Remember when everyone used to chase the 5Cs?
The famed Cash, Car, Credit card, Condominium and Country club membership dream that was the Singaporean dream before The Singaporean Dream?
It now appears that there’s another hallowed 5s that everyone is chasing.
And by that, I mean every government wishing to attain 5G.
If you still aren’t sure what it means, 5G is defined by Wikipedia as the short for a “commonly used term for certain advanced wireless systems.”
In other words, your radio/phone waves.
Or your “data” on whatever telco that you may be using.
Singapore To Introduce First 5G Networks Next Year
According to AsiaOne, Singapore is looking to roll out at least two 5G networks in the coming year.

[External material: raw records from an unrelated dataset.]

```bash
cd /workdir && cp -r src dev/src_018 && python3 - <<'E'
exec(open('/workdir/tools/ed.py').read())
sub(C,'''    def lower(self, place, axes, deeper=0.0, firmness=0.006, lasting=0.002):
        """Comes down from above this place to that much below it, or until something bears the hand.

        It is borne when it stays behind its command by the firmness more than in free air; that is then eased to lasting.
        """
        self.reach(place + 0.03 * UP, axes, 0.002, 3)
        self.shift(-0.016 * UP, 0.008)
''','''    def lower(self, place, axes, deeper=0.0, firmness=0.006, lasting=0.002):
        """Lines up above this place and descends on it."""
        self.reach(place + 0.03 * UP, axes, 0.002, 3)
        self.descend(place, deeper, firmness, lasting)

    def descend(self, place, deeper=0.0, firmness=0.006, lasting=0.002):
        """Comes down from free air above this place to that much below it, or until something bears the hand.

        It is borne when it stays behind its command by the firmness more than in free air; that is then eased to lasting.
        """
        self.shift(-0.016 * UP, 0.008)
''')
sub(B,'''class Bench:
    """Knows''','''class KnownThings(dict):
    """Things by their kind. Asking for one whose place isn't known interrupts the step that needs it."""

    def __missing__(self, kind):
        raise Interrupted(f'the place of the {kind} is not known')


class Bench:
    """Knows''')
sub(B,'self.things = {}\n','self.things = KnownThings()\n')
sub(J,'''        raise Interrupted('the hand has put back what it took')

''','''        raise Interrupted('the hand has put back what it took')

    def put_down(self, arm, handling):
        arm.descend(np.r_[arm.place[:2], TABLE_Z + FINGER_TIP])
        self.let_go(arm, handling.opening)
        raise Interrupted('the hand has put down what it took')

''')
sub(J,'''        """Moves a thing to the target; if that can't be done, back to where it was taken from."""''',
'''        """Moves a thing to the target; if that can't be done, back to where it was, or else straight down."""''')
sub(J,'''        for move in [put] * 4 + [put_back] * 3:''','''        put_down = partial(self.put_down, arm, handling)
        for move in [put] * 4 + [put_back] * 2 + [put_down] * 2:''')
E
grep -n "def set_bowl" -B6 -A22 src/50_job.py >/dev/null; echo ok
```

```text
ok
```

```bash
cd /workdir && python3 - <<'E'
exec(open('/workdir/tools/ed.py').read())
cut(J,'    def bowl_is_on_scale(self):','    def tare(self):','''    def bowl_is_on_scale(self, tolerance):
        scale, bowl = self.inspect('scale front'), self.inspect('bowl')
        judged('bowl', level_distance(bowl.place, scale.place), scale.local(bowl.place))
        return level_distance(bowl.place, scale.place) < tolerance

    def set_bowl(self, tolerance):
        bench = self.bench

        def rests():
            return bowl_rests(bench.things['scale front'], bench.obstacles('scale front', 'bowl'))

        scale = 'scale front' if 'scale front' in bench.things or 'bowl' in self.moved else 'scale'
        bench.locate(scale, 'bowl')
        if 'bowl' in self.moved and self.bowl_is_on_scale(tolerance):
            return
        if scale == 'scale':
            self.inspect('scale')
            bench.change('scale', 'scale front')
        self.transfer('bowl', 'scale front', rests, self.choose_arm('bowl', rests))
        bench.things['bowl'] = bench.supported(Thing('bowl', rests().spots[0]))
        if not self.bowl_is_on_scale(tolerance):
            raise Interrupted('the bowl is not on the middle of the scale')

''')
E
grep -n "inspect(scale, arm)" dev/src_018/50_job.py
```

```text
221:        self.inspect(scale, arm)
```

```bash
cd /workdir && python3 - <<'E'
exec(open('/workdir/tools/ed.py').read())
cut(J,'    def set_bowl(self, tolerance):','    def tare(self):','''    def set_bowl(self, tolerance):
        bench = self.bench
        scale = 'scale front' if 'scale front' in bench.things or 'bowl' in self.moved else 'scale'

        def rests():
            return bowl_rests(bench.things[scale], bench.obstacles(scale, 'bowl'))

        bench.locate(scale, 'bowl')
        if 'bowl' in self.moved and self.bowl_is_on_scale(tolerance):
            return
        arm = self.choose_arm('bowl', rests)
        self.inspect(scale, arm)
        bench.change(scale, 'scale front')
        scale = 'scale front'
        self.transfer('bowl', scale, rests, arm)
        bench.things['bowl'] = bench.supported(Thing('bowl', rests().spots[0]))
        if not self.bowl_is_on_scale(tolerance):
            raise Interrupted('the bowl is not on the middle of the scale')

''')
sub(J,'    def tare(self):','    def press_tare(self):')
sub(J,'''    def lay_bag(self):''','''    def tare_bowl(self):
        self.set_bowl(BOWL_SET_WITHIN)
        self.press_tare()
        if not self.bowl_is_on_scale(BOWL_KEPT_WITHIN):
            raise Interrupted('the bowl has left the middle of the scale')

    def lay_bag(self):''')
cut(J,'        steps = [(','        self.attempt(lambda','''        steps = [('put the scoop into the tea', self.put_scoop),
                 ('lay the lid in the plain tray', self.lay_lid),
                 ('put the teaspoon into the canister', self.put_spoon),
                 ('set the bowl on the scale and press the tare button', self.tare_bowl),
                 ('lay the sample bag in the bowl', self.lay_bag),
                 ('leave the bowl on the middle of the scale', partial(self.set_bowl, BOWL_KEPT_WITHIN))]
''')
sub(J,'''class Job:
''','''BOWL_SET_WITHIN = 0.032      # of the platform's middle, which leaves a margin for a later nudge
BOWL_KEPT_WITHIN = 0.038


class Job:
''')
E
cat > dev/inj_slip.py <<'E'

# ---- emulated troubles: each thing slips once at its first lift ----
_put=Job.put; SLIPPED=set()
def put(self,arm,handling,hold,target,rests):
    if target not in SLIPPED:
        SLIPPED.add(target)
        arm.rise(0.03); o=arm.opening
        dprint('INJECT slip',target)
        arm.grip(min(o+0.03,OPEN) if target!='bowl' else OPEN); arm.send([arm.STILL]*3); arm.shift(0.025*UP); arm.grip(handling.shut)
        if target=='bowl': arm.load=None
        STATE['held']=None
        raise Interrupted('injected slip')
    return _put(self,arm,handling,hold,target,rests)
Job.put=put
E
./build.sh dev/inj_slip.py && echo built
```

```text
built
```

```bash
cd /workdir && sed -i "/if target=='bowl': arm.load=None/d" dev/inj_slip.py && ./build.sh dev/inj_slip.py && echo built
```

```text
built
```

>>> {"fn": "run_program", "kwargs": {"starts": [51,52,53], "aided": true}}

This timeline places Singapore at the forefront of this cutting-edge technology that is envisioned to power the next wave of commercial applications such as driver-less cars and Augmented Reality (AR).
As 5G does not utilize existing 4G infrastructure, the “Infocomm Media Development Authority (IMDA) has called for interested telcos to submit detailed proposals on their deployment plans, with the intention to assign 5G airwaves to two winning submissions” according to the report.
This will be done through a regulatory process known as Call For Proposal (CFP).
Simply put, our 4G won’t be affected as 5G rains on us, since they’re using different hardware altogether.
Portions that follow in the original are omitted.